The trading mission from Egypt brought back exotic animals, frankincense, and myrrh trees. For the first time in Egypt’s history, foreign trees were imported. The frankincense trade revolutionized the ancient cosmetics market. Hatshepsut commanded the resin to be crushed and burned. The queen and other Egyptian royal women used burnt frankincense as eyeliners.

During her reign, her military also entered Canaan, although this is not well documented. Egypt’s economy improved as a result of the commercial expedition to Punt, allowing Hatshepsut to begin large-scale construction projects.

We associate the major Egyptian structures with male Pharaohs such as Djoser, Khufu, and Ramses II, among others. Hatshepsut demonstrated that a woman could achieve the same goals as her male predecessors by ordering the construction of two enormous twin obelisks outside the Temple of Karnak. One of them, the Lateran Obelisk, is located in Rome. It once weighed 450 tons and stood 105 feet tall, but deterioration over time has caused it to shrink.

She repaired the monuments at Karnak Temple that the Hyksos had damaged during their conquest of Egypt. She also commissioned a second enormous obelisk in Aswan, which would have been the largest in antiquity. It would have weighed 1200 tons and measured 137 feet in height, but it was never completed. She ruled for twenty-one years. The Egyptians adored her, but one man held a deep grudge against her.

Mummification, demise, and legacy. In 1927, Egyptologist Herbert Winlock discovered a statue of a Pharaoh that had been horribly mutilated. The royal emblem was severed from the forehead, the eyes were gouged out, and the skulls were crushed. This was not a grave robbery, but rather a premeditated attack.

The statues, to Winlock’s surprise, were those of Hatshepsut. Egyptologists later realized that her statues were destroyed by her stepson Thutmose III. According to historians, he was tired of waiting to become Pharaoh and believed he was the rightful ruler.

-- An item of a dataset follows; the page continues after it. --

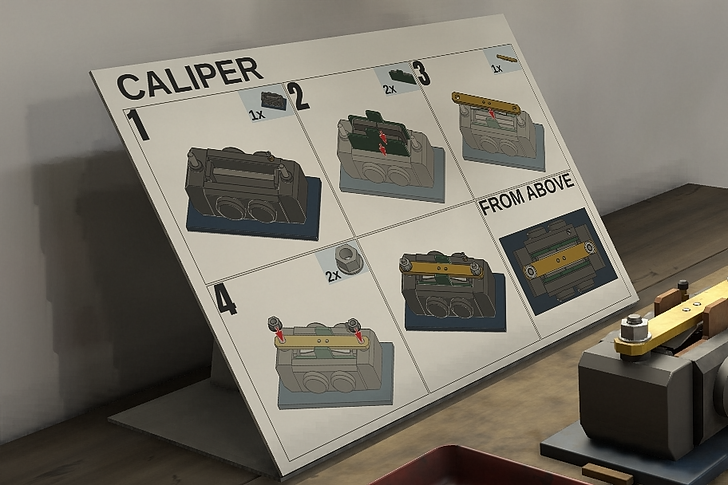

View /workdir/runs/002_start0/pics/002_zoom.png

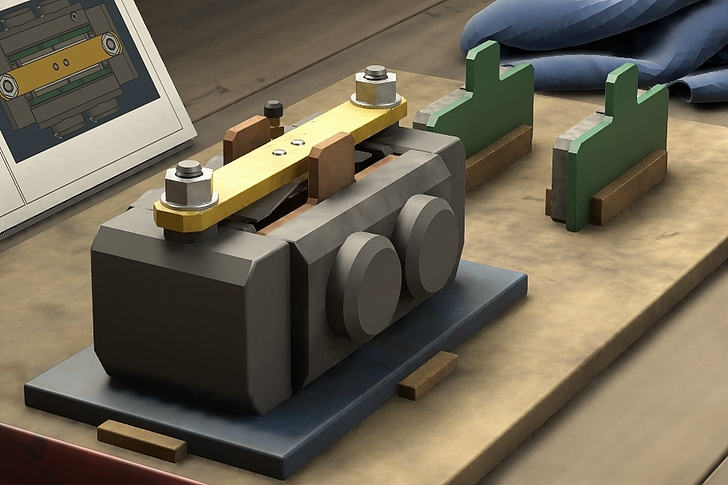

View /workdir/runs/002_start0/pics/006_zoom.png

This despicable destruction by Thutmose may indicate that Hatshepsut’s death was the result of foul play. Archaeologists discovered her mummy in tomb number 60 in King’s Valley, rather than in her own grave, raising additional questions about her demise. The analysis of the mummy reveals rather intriguing details about her final days. Hatshepsut was obese and suffering from arthritis. She had oral health issues. She had an inflammatory skin disease and applied a benzopyrene-based skin lotion. As a carcinogen, benzopyrene caused her to develop bone cancer. Archaeologists discovered the lotion within her personal effects. Hatshepsut may have self-poisoned in an effort to relieve her itchy skin. She passed away at the age of 50 in 1458 B.C.